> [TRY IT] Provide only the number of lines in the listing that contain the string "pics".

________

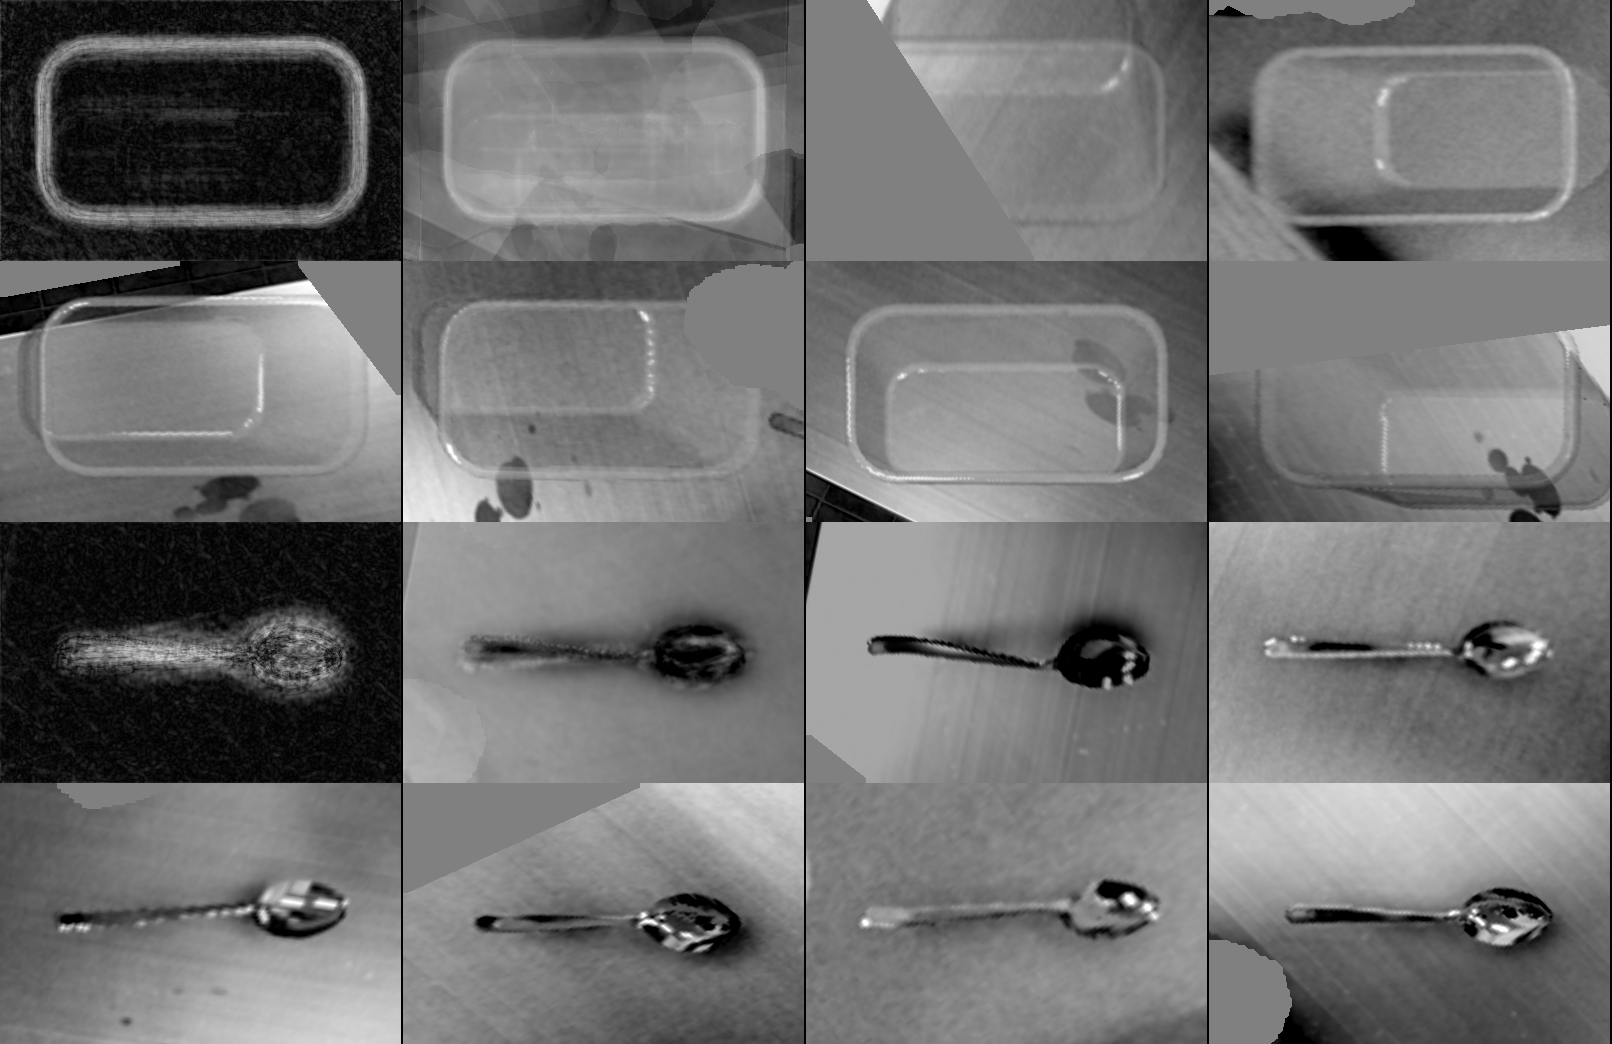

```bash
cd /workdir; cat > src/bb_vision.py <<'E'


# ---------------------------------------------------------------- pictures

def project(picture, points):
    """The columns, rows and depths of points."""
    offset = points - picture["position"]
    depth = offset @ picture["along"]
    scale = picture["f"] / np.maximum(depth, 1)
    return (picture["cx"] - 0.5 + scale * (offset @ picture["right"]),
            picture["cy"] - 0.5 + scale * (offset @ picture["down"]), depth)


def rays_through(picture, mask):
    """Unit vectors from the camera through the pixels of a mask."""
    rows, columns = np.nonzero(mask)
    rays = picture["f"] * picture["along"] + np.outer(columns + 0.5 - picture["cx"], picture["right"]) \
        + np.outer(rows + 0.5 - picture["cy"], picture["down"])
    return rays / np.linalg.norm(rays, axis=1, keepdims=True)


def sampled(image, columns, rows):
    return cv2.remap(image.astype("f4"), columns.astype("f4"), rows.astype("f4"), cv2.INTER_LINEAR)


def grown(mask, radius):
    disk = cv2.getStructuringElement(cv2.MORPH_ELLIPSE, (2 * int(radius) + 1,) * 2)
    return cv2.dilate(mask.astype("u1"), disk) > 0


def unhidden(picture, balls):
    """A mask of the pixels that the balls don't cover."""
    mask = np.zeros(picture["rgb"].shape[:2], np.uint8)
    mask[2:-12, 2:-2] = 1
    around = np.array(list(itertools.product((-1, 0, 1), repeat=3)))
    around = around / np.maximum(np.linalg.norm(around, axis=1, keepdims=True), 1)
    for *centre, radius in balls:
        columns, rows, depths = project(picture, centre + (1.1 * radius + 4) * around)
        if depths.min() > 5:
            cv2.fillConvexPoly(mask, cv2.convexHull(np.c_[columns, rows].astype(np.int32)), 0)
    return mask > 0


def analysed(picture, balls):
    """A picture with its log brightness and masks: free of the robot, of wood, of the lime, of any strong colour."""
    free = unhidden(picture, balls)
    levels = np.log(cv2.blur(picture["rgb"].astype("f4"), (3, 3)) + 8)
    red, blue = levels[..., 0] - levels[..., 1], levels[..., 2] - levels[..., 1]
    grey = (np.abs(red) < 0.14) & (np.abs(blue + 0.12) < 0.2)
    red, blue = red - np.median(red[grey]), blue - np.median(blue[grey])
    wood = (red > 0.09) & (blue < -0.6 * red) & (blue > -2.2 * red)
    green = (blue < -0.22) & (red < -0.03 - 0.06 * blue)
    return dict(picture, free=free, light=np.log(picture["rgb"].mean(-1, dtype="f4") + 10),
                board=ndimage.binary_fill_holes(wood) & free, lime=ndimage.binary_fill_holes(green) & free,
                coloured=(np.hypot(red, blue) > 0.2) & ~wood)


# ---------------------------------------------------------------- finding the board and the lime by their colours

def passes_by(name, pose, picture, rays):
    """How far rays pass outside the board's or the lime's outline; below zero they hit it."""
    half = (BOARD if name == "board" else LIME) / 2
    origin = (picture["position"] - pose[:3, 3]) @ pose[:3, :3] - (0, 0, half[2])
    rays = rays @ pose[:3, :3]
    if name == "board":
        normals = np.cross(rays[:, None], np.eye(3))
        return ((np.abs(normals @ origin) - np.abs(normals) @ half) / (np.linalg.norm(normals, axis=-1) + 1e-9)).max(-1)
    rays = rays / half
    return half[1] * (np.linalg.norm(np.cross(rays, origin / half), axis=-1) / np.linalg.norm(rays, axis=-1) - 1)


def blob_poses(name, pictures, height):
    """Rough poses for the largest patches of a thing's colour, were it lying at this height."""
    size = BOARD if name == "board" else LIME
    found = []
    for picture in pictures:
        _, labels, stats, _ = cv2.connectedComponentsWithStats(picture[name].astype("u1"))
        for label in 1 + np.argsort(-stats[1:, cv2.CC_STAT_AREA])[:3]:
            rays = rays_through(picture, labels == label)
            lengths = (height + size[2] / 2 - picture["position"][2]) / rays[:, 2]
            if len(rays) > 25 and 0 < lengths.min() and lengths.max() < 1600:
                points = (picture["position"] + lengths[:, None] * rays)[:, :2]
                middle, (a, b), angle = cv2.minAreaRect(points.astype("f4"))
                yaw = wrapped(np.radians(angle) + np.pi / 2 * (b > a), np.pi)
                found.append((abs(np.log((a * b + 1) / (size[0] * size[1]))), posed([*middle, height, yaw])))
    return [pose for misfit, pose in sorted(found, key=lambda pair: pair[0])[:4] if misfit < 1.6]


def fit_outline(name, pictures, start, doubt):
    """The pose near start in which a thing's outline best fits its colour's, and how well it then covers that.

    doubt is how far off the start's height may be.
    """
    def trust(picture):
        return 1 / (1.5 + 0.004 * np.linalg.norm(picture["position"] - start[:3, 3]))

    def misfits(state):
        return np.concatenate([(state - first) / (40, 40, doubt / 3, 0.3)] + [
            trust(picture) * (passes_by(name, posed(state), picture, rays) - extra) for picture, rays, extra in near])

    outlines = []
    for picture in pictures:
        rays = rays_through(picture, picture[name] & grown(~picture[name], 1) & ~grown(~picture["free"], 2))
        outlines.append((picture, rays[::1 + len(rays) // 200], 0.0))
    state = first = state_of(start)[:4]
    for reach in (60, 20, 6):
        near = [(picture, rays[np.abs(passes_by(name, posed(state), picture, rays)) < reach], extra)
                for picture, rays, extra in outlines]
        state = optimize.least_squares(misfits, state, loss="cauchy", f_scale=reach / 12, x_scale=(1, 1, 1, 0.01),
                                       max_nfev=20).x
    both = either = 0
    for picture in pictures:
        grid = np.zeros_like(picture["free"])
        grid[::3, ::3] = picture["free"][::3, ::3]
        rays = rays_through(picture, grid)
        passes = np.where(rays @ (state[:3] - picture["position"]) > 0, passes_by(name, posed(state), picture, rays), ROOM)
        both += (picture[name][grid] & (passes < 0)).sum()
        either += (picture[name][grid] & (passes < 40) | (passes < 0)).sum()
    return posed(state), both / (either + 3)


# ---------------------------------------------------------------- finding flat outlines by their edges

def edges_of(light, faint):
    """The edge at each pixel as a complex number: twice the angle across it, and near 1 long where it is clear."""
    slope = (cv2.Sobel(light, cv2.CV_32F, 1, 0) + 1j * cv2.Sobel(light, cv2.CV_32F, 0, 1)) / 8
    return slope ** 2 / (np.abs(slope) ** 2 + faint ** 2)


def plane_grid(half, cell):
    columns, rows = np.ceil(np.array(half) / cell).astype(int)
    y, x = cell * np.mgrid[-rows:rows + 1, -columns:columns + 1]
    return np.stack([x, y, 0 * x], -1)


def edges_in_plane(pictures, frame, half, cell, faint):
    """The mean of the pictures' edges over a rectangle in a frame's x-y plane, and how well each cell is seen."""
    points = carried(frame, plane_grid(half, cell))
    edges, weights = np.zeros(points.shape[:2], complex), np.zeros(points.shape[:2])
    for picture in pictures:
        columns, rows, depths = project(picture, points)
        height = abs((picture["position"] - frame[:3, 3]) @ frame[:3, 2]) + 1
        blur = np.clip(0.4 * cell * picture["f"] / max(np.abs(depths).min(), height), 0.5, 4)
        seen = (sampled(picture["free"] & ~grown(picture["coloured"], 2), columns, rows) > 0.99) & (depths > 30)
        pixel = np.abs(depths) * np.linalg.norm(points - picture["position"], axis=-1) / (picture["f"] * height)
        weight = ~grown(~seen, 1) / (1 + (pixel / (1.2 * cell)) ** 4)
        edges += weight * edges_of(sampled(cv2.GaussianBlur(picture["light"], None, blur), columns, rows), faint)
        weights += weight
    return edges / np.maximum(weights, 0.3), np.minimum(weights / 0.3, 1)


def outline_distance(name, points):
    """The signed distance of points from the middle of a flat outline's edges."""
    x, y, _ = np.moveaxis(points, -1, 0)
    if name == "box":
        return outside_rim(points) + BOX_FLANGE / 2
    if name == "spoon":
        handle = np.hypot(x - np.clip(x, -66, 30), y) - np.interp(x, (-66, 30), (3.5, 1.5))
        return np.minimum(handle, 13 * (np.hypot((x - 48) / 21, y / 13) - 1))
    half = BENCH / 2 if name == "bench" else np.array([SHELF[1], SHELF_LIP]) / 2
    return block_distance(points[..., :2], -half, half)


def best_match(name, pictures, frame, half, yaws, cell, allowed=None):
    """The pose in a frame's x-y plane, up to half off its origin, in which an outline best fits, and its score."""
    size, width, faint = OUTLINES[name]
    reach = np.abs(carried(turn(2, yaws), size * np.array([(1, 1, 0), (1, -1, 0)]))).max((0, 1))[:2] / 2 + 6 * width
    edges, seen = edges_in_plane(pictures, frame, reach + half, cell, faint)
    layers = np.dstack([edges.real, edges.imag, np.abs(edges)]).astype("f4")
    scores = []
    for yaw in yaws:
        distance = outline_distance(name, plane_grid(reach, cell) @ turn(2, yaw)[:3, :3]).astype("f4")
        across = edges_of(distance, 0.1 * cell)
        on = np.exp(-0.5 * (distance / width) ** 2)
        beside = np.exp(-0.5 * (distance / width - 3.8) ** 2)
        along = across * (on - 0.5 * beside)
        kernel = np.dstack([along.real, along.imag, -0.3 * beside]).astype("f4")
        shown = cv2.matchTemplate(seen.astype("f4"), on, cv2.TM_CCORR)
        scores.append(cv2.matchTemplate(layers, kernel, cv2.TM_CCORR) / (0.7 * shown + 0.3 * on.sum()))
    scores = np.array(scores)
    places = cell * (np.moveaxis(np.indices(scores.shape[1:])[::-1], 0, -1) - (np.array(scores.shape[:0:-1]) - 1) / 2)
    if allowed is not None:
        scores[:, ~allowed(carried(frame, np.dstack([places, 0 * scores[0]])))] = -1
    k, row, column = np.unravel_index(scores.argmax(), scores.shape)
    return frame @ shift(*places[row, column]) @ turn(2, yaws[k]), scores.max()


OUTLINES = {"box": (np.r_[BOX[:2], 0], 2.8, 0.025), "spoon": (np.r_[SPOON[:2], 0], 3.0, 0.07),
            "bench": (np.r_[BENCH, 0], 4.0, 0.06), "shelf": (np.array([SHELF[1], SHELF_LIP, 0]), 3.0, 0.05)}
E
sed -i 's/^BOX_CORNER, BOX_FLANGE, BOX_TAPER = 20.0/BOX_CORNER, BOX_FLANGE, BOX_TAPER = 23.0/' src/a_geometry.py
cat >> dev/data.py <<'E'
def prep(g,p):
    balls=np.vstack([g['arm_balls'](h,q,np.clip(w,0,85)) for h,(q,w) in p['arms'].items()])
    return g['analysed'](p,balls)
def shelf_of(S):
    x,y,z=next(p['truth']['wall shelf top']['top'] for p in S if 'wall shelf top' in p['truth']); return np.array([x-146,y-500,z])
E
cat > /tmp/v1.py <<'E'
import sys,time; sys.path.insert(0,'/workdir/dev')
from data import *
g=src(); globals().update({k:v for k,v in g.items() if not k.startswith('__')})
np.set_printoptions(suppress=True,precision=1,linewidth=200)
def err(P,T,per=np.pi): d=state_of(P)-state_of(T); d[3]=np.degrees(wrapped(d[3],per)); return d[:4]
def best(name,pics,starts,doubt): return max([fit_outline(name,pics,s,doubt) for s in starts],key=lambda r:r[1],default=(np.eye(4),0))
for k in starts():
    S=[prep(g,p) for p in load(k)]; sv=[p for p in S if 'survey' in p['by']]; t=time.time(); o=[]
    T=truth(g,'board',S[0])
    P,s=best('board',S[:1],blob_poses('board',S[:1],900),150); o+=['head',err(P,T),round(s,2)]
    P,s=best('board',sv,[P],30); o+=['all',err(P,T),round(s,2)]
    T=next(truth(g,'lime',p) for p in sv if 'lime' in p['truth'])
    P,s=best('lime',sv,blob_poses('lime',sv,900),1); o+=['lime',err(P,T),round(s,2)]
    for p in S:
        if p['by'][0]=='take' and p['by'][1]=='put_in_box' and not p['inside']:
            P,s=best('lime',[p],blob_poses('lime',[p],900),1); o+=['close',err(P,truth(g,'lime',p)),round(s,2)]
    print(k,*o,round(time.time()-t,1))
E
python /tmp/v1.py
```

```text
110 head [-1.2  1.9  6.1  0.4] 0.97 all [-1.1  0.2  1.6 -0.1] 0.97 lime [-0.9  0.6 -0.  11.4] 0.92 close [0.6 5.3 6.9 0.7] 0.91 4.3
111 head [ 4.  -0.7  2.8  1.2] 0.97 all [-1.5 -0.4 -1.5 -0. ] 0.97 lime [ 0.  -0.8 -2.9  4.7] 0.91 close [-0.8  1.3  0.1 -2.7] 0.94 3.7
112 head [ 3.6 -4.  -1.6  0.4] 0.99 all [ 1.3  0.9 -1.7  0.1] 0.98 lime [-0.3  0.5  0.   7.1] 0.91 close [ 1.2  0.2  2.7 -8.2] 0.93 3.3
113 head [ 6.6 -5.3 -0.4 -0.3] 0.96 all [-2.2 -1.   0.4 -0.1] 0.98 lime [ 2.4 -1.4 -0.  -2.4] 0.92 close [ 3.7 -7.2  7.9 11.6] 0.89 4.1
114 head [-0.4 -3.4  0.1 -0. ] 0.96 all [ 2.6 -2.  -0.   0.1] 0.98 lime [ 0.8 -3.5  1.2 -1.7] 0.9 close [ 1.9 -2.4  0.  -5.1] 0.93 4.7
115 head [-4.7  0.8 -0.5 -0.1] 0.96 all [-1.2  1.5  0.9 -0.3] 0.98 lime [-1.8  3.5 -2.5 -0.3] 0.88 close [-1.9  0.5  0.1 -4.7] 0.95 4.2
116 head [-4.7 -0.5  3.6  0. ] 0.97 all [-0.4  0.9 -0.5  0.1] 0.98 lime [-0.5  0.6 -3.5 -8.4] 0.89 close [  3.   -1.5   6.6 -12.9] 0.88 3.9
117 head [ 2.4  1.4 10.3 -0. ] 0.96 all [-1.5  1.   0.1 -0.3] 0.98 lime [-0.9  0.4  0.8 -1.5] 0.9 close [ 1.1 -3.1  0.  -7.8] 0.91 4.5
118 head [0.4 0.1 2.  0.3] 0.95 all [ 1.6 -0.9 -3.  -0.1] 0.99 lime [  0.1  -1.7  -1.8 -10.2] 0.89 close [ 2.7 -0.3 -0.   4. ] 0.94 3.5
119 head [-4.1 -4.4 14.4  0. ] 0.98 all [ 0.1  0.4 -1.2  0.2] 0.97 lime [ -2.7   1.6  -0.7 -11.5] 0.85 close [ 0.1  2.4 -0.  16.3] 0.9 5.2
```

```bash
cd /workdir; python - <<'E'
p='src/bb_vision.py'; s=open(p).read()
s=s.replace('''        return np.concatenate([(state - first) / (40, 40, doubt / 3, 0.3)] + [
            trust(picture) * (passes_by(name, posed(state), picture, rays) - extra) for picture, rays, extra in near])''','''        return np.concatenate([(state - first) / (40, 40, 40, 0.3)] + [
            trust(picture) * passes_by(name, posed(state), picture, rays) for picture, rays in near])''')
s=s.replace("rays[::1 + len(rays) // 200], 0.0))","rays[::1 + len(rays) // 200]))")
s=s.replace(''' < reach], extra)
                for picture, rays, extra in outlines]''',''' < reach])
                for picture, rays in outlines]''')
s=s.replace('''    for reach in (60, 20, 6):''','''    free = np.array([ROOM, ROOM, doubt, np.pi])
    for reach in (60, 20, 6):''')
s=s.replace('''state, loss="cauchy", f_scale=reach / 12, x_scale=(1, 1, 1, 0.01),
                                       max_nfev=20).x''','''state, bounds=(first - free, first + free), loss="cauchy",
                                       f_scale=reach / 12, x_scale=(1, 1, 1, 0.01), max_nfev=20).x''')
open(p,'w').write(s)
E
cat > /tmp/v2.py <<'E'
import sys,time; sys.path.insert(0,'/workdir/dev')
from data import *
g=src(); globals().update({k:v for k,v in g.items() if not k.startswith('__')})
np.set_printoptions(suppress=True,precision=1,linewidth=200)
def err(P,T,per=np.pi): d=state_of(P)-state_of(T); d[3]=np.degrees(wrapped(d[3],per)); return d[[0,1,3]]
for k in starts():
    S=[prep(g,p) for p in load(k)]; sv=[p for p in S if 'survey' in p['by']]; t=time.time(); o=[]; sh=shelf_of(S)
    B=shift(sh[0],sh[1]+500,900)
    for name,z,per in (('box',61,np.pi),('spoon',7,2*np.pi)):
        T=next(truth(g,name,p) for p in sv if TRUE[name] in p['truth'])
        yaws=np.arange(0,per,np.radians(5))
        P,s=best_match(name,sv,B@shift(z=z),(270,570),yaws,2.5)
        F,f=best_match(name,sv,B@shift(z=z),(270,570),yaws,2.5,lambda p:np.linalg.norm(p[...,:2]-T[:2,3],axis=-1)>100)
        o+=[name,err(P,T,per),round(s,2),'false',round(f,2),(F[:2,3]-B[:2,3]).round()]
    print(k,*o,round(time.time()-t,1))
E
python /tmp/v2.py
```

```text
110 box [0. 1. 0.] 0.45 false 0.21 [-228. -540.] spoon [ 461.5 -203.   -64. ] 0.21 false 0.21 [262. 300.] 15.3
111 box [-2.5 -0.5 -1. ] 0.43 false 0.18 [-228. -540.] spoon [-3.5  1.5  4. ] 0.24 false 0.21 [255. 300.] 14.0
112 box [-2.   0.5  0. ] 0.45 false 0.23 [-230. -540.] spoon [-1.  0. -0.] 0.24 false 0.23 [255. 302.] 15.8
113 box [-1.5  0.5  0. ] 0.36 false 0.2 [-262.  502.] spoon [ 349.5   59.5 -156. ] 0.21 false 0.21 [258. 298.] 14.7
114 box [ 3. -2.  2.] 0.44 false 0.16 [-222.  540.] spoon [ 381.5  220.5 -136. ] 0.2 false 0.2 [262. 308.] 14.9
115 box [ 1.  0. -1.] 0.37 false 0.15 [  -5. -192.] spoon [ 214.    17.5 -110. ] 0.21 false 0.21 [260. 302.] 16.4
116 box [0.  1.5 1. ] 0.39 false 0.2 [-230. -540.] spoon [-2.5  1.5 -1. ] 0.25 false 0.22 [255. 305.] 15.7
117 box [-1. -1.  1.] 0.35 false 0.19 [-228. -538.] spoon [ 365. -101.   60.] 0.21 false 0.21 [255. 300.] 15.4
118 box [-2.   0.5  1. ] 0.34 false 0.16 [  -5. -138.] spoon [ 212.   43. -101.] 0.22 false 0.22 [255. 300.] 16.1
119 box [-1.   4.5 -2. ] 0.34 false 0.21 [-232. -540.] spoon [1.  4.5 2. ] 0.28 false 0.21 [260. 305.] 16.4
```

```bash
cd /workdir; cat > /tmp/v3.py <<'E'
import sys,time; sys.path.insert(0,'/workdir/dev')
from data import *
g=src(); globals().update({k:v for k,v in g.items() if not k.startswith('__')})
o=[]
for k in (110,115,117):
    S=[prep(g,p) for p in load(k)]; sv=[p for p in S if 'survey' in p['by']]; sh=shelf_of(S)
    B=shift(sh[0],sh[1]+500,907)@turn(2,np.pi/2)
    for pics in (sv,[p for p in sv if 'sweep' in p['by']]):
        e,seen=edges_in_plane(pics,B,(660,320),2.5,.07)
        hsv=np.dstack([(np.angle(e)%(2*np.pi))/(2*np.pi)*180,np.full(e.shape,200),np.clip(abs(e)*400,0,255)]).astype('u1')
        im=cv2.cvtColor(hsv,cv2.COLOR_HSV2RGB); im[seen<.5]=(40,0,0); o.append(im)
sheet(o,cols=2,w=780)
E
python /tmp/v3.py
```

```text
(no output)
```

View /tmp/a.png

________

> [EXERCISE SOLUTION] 3